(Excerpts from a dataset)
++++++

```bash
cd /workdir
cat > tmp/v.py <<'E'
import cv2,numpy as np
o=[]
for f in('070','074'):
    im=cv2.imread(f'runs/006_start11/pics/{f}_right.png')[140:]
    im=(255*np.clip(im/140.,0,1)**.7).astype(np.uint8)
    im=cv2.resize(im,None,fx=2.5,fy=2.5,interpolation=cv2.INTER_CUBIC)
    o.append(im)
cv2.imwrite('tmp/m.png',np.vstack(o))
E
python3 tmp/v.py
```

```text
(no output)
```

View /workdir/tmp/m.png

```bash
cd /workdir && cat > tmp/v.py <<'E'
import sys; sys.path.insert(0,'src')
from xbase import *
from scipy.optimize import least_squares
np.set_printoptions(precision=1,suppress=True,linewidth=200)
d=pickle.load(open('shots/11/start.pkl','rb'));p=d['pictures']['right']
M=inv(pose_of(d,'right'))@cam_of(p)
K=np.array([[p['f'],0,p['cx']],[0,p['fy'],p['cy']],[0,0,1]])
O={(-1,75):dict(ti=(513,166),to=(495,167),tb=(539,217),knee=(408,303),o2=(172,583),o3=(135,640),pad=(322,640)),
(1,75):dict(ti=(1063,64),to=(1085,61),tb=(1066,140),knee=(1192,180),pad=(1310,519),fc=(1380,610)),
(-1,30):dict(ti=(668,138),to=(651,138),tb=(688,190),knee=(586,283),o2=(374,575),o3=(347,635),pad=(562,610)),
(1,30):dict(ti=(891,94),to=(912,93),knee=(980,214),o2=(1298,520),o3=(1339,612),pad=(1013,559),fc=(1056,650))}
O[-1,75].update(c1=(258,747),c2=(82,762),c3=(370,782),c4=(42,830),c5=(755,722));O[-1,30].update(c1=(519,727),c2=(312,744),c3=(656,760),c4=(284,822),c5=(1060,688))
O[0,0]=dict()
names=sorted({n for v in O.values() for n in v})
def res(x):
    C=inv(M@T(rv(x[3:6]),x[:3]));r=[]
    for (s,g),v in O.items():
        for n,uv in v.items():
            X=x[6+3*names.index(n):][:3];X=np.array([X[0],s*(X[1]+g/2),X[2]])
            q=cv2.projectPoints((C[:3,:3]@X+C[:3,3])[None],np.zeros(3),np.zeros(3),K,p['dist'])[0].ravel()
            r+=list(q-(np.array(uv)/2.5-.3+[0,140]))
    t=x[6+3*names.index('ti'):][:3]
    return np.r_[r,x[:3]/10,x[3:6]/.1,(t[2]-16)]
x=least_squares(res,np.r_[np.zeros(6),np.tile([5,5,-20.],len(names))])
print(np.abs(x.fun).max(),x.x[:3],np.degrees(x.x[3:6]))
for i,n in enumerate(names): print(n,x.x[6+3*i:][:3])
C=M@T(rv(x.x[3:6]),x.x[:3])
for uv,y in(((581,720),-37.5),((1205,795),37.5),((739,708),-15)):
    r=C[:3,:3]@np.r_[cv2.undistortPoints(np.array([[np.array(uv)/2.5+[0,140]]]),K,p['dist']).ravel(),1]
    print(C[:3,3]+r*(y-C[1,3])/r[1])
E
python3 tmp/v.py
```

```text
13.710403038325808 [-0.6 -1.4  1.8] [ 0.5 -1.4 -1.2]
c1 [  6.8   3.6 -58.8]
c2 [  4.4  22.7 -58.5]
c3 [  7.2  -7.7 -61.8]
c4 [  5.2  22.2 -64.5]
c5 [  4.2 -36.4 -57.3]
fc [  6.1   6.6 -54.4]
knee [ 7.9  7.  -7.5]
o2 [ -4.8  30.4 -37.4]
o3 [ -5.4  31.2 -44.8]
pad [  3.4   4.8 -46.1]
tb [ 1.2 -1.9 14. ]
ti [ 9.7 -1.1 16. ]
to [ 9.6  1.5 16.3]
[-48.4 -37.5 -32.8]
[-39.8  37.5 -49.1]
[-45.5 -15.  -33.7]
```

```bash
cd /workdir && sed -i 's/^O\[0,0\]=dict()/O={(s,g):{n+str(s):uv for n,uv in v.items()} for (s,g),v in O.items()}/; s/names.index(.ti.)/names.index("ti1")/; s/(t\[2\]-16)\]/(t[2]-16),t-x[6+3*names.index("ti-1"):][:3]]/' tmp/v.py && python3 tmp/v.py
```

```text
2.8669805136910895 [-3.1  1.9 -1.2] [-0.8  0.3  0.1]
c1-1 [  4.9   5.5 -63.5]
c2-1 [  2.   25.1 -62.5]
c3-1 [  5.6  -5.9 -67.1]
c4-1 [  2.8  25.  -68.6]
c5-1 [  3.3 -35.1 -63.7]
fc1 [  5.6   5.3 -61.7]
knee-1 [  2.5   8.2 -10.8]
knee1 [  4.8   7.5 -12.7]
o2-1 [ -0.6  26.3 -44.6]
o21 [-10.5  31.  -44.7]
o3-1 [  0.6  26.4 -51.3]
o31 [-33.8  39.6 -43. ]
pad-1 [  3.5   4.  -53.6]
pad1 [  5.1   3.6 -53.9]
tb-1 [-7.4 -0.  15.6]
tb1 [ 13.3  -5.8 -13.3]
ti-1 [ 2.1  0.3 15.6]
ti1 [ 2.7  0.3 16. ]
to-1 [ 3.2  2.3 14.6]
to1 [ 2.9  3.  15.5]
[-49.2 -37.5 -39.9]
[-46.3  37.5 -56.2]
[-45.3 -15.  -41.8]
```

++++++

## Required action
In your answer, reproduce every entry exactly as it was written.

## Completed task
```bash
cd /workdir
cat > tmp/v.py <<'E'
import cv2,numpy as np
o=[]
for f in('070','074'):
    im=cv2.imread(f'runs/006_start11/pics/{f}_right.png')[140:]
    im=(255*np.clip(im/140.,0,1)**.7).astype(np.uint8)
    im=cv2.resize(im,None,fx=2.5,fy=2.5,interpolation=cv2.INTER_CUBIC)
    o.append(im)
cv2.imwrite('tmp/m.png',np.vstack(o))
E
python3 tmp/v.py
```

```text
(no output)
```

View /workdir/tmp/m.png

```bash
cd /workdir && cat > tmp/v.py <<'E'
import sys; sys.path.insert(0,'src')
from xbase import *
from scipy.optimize import least_squares
np.set_printoptions(precision=1,suppress=True,linewidth=200)
d=pickle.load(open('shots/11/start.pkl','rb'));p=d['pictures']['right']
M=inv(pose_of(d,'right'))@cam_of(p)
K=np.array([[p['f'],0,p['cx']],[0,p['fy'],p['cy']],[0,0,1]])
O={(-1,75):dict(ti=(513,166),to=(495,167),tb=(539,217),knee=(408,303),o2=(172,583),o3=(135,640),pad=(322,640)),
(1,75):dict(ti=(1063,64),to=(1085,61),tb=(1066,140),knee=(1192,180),pad=(1310,519),fc=(1380,610)),
(-1,30):dict(ti=(668,138),to=(651,138),tb=(688,190),knee=(586,283),o2=(374,575),o3=(347,635),pad=(562,610)),
(1,30):dict(ti=(891,94),to=(912,93),knee=(980,214),o2=(1298,520),o3=(1339,612),pad=(1013,559),fc=(1056,650))}
O[-1,75].update(c1=(258,747),c2=(82,762),c3=(370,782),c4=(42,830),c5=(755,722));O[-1,30].update(c1=(519,727),c2=(312,744),c3=(656,760),c4=(284,822),c5=(1060,688))
O[0,0]=dict()
names=sorted({n for v in O.values() for n in v})
def res(x):
    C=inv(M@T(rv(x[3:6]),x[:3]));r=[]
    for (s,g),v in O.items():
        for n,uv in v.items():
            X=x[6+3*names.index(n):][:3];X=np.array([X[0],s*(X[1]+g/2),X[2]])
            q=cv2.projectPoints((C[:3,:3]@X+C[:3,3])[None],np.zeros(3),np.zeros(3),K,p['dist'])[0].ravel()
            r+=list(q-(np.array(uv)/2.5-.3+[0,140]))
    t=x[6+3*names.index('ti'):][:3]
    return np.r_[r,x[:3]/10,x[3:6]/.1,(t[2]-16)]
x=least_squares(res,np.r_[np.zeros(6),np.tile([5,5,-20.],len(names))])
print(np.abs(x.fun).max(),x.x[:3],np.degrees(x.x[3:6]))
for i,n in enumerate(names): print(n,x.x[6+3*i:][:3])
C=M@T(rv(x.x[3:6]),x.x[:3])
for uv,y in(((581,720),-37.5),((1205,795),37.5),((739,708),-15)):
    r=C[:3,:3]@np.r_[cv2.undistortPoints(np.array([[np.array(uv)/2.5+[0,140]]]),K,p['dist']).ravel(),1]
    print(C[:3,3]+r*(y-C[1,3])/r[1])
E
python3 tmp/v.py
```

```text
13.710403038325808 [-0.6 -1.4  1.8] [ 0.5 -1.4 -1.2]
c1 [  6.8   3.6 -58.8]
c2 [  4.4  22.7 -58.5]
c3 [  7.2  -7.7 -61.8]
c4 [  5.2  22.2 -64.5]
c5 [  4.2 -36.4 -57.3]
fc [  6.1   6.6 -54.4]
knee [ 7.9  7.  -7.5]
o2 [ -4.8  30.4 -37.4]
o3 [ -5.4  31.2 -44.8]
pad [  3.4   4.8 -46.1]
tb [ 1.2 -1.9 14. ]
ti [ 9.7 -1.1 16. ]
to [ 9.6  1.5 16.3]
[-48.4 -37.5 -32.8]
[-39.8  37.5 -49.1]
[-45.5 -15.  -33.7]
```

```bash
cd /workdir && sed -i 's/^O\[0,0\]=dict()/O={(s,g):{n+str(s):uv for n,uv in v.items()} for (s,g),v in O.items()}/; s/names.index(.ti.)/names.index("ti1")/; s/(t\[2\]-16)\]/(t[2]-16),t-x[6+3*names.index("ti-1"):][:3]]/' tmp/v.py && python3 tmp/v.py
```

```text
2.8669805136910895 [-3.1  1.9 -1.2] [-0.8  0.3  0.1]
c1-1 [  4.9   5.5 -63.5]
c2-1 [  2.   25.1 -62.5]
c3-1 [  5.6  -5.9 -67.1]
c4-1 [  2.8  25.  -68.6]
c5-1 [  3.3 -35.1 -63.7]
fc1 [  5.6   5.3 -61.7]
knee-1 [  2.5   8.2 -10.8]
knee1 [  4.8   7.5 -12.7]
o2-1 [ -0.6  26.3 -44.6]
o21 [-10.5  31.  -44.7]
o3-1 [  0.6  26.4 -51.3]
o31 [-33.8  39.6 -43. ]
pad-1 [  3.5   4.  -53.6]
pad1 [  5.1   3.6 -53.9]
tb-1 [-7.4 -0.  15.6]
tb1 [ 13.3  -5.8 -13.3]
ti-1 [ 2.1  0.3 15.6]
ti1 [ 2.7  0.3 16. ]
to-1 [ 3.2  2.3 14.6]
to1 [ 2.9  3.  15.5]
[-49.2 -37.5 -39.9]
[-46.3  37.5 -56.2]
[-45.3 -15.  -41.8]
```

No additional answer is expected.